Hello all
this is my second thread here, I have posted my main situation in newcomers, but here I would like specifics on dealing with my SSM. It has been this way for some time. I just don't desire sex. Last year H left, he is now back and we have a good R but he says "I don't feel desirous of you" and "I love you but I have no passion for you". It hurts to hear this but I realise that there are reasons it's come to that and I believe it can get better.
I have low self esteem. I am working on that and will be starting individul therapy soon to address that. I have not desired sex for years. Even on honeymoon! I have always been the same. For the first 8 months or so of a R I have a high libido, then it just goes and I feel that I can't do it anymore. With H it stayed a bit longer - about 2 years (we have been married almost 3 years, together for 8).
He stopped feeling desire for me last year.

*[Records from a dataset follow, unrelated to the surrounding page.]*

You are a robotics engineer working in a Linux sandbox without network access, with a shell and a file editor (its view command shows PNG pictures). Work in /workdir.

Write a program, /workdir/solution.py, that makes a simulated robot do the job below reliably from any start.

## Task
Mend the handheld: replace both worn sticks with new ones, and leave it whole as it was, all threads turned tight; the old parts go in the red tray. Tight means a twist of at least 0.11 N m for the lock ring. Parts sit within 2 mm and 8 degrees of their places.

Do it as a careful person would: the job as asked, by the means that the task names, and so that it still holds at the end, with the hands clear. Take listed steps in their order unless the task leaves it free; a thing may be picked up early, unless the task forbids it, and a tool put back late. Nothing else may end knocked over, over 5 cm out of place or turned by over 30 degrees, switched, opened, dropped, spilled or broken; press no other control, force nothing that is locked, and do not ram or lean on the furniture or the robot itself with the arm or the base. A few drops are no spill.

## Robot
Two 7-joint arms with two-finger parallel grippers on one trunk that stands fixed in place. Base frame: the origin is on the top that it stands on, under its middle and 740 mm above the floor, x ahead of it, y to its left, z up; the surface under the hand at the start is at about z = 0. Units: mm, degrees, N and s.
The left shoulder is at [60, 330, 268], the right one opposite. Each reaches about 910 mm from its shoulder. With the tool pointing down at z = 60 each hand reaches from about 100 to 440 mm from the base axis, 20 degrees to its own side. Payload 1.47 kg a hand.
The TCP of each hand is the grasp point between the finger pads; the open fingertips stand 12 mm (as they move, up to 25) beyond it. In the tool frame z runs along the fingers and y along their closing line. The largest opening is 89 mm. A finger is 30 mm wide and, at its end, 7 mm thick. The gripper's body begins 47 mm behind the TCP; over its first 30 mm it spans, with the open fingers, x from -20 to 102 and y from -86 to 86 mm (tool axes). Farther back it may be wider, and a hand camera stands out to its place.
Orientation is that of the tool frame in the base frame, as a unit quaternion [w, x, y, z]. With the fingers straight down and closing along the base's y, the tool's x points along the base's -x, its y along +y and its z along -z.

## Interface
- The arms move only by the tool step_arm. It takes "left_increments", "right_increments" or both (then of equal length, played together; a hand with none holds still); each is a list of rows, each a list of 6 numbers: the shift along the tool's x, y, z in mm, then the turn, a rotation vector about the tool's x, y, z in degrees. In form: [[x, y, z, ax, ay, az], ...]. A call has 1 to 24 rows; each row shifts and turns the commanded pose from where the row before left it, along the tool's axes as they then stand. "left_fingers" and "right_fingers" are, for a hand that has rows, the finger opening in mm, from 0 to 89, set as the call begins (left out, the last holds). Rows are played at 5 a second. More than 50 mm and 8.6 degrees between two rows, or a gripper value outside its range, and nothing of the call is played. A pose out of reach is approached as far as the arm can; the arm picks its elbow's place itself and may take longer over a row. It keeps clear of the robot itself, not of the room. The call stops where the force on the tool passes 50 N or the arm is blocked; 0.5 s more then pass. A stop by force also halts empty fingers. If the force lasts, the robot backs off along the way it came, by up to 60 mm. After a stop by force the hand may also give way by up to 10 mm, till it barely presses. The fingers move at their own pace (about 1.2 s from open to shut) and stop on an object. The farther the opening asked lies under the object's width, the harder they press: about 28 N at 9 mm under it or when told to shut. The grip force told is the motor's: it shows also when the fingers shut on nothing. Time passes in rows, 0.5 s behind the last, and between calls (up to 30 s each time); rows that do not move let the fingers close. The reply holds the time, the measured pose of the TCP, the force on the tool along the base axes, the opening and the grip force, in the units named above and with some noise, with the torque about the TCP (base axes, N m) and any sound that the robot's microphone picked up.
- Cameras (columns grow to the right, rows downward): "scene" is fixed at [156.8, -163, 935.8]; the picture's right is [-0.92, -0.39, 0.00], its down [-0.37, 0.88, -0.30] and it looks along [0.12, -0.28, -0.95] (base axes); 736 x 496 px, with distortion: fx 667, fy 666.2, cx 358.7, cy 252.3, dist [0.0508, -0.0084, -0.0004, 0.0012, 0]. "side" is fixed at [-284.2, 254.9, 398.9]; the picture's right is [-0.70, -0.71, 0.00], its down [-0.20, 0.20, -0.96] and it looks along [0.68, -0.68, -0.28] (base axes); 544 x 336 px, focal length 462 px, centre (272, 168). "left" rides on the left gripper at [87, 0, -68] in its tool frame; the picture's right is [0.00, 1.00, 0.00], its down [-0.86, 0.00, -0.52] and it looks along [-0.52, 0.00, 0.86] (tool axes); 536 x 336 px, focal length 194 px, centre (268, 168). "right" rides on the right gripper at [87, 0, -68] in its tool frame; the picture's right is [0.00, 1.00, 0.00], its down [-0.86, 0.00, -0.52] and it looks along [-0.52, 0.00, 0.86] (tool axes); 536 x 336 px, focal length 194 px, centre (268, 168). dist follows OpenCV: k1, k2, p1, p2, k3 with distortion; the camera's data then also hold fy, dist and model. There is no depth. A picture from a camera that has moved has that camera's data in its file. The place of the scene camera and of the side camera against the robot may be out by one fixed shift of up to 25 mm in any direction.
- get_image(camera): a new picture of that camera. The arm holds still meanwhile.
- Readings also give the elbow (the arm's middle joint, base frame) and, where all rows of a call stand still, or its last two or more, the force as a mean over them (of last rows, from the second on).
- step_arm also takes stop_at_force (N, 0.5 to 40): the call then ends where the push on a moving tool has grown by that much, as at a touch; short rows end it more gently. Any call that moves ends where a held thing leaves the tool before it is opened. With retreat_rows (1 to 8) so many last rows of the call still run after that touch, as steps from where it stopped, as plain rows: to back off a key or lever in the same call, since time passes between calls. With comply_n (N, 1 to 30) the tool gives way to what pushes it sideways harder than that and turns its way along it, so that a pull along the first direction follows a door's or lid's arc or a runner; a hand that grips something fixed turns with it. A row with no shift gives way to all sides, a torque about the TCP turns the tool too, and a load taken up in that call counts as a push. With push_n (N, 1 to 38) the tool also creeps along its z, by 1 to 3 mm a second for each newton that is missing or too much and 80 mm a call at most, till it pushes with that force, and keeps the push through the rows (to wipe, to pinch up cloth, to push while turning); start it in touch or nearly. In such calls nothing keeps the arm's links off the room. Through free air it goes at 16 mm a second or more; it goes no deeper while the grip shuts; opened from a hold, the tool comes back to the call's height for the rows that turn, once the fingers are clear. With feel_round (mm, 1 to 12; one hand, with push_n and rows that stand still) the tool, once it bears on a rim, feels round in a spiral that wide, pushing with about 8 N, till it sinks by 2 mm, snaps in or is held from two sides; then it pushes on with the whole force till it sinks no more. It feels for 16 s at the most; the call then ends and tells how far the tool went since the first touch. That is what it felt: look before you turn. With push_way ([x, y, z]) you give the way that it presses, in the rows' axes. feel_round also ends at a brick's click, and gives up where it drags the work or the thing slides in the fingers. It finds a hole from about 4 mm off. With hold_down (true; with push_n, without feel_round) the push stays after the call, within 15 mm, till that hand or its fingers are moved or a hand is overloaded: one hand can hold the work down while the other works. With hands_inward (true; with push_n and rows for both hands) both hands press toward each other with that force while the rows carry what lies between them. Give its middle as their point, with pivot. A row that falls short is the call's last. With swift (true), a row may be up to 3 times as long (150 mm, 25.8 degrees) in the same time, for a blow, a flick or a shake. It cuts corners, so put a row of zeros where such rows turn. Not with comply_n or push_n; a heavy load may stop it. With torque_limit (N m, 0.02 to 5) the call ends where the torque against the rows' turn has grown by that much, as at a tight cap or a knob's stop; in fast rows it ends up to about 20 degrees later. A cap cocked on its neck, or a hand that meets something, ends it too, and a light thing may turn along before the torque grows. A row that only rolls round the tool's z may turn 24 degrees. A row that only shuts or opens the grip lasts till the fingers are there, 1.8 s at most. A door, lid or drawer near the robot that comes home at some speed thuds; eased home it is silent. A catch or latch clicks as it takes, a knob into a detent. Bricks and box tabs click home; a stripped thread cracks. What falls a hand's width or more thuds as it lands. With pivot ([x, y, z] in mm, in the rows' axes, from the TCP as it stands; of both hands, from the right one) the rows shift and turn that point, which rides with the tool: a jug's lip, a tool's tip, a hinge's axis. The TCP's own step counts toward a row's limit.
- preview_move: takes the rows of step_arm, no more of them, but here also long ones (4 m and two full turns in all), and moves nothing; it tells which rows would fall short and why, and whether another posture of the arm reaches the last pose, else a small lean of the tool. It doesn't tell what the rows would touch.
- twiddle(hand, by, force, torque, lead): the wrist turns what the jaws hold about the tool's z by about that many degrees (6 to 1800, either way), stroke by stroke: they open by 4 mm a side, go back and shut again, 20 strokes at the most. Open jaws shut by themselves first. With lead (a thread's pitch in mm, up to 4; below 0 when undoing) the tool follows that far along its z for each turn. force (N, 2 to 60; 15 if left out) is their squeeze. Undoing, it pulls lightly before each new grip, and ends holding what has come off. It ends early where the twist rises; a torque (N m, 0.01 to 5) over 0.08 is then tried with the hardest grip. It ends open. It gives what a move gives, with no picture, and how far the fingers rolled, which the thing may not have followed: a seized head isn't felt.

I realise I have been sending him unconcious messages that I don't desire him. I also did tell him about 1-2 years ago that I had a problem with sex and it was nothing to do with him, but stupidly I looked to him to help me with it - I have learnt from that and the new, improved me will look to myself for help.
I suppose I am asking here what steps can take to regain the intimacy? Obviously I need to work on myself, is there anything else? Our MC suggested that we attend psycho sexual therapy - we are going to discuss it over the weekend.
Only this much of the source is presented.